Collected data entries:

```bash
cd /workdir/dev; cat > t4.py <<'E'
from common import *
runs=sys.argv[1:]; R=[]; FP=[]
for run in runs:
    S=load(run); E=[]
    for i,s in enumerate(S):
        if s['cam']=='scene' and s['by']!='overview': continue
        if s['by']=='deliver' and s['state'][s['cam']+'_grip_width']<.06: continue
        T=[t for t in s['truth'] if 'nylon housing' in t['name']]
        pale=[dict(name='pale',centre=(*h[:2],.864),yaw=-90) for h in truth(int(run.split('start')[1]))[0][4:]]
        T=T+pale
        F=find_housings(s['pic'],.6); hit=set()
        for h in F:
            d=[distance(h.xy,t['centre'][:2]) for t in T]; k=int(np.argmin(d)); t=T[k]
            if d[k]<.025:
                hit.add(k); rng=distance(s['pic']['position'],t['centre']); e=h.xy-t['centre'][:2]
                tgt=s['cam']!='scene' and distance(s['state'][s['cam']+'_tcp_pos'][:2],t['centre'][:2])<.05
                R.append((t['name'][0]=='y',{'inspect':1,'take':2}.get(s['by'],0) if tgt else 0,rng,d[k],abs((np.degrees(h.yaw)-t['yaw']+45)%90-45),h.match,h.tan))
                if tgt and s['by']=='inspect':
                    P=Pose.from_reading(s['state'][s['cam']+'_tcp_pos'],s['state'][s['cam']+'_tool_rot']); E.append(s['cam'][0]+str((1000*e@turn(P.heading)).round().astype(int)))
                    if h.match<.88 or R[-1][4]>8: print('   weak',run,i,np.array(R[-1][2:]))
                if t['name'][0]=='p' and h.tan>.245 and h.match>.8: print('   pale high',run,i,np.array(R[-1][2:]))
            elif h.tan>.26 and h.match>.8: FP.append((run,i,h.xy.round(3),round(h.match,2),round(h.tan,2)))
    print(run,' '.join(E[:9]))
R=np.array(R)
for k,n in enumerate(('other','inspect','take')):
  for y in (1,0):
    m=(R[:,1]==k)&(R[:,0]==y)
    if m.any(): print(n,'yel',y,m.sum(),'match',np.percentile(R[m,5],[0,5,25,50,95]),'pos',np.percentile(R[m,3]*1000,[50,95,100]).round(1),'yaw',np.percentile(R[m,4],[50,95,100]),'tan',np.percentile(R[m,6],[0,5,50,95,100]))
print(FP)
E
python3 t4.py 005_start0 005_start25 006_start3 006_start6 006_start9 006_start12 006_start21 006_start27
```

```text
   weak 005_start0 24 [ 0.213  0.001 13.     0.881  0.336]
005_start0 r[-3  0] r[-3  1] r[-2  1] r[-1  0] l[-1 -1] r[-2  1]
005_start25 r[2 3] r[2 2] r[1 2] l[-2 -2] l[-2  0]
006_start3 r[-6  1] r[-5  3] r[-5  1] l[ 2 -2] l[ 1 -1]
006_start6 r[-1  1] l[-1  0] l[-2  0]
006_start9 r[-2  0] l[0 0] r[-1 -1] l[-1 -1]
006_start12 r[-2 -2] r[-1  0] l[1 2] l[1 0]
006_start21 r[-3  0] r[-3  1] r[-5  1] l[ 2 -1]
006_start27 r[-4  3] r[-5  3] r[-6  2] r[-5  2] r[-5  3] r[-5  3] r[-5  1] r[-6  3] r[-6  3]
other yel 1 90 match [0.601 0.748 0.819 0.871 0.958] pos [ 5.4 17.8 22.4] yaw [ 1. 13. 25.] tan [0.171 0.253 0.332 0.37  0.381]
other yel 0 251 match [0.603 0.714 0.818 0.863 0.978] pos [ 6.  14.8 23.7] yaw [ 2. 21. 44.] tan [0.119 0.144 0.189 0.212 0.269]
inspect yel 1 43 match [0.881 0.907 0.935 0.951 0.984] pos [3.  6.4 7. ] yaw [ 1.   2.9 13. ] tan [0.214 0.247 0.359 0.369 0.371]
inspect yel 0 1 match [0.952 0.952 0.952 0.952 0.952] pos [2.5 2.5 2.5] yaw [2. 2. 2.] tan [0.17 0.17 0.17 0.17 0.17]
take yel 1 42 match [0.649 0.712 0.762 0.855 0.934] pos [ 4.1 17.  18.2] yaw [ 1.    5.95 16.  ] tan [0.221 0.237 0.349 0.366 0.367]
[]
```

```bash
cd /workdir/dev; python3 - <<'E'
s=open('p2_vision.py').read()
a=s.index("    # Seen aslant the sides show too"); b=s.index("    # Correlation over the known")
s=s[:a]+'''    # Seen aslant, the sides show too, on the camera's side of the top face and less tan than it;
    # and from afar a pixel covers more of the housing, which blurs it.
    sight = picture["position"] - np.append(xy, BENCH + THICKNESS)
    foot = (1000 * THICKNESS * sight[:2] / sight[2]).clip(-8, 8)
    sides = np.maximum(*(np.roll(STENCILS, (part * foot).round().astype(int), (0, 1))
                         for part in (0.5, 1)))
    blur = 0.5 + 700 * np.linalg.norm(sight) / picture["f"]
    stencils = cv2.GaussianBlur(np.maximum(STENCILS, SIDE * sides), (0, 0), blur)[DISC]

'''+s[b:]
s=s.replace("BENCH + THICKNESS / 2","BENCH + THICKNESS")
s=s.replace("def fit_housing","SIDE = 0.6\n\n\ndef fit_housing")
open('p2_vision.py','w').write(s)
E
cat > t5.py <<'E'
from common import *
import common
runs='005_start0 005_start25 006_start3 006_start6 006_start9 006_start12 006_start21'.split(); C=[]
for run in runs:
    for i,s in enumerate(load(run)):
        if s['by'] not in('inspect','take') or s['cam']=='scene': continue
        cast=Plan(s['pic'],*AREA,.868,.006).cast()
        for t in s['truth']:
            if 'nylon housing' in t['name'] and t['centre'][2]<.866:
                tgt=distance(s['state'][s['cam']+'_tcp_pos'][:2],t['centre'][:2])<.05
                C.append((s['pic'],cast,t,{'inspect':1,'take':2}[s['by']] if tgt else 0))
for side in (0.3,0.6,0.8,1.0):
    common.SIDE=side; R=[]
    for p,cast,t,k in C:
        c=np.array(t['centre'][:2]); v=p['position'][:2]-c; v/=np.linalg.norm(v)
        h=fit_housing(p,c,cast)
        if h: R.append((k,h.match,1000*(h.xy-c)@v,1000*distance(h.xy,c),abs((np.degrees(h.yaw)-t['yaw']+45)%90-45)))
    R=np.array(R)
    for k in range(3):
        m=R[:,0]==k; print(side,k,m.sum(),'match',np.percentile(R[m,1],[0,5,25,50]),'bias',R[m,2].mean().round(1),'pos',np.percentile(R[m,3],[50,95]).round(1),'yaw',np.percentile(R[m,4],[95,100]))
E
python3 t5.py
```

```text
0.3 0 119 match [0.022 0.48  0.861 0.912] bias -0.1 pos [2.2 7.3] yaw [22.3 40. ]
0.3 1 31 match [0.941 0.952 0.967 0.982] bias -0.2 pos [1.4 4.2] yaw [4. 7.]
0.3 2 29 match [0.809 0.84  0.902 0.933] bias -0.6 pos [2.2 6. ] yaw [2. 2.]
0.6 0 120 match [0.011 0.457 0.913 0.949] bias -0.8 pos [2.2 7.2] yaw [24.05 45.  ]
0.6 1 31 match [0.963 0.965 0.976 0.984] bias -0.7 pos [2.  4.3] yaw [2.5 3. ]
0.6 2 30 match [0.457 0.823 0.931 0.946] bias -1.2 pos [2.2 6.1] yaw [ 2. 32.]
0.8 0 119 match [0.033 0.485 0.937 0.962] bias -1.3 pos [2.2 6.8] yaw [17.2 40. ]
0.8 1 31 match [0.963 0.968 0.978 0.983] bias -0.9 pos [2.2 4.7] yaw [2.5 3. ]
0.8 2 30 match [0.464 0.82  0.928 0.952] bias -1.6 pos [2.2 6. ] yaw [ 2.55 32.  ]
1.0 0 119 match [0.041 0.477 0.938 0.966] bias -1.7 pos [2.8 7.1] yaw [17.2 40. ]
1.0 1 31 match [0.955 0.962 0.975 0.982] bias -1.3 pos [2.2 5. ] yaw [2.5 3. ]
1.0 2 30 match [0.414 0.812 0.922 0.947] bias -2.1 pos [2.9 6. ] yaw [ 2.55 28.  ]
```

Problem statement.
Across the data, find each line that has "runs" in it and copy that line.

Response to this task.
runs=sys.argv[1:]; R=[]; FP=[]
for run in runs:
runs='005_start0 005_start25 006_start3 006_start6 006_start9 006_start12 006_start21'.split(); C=[]
for run in runs:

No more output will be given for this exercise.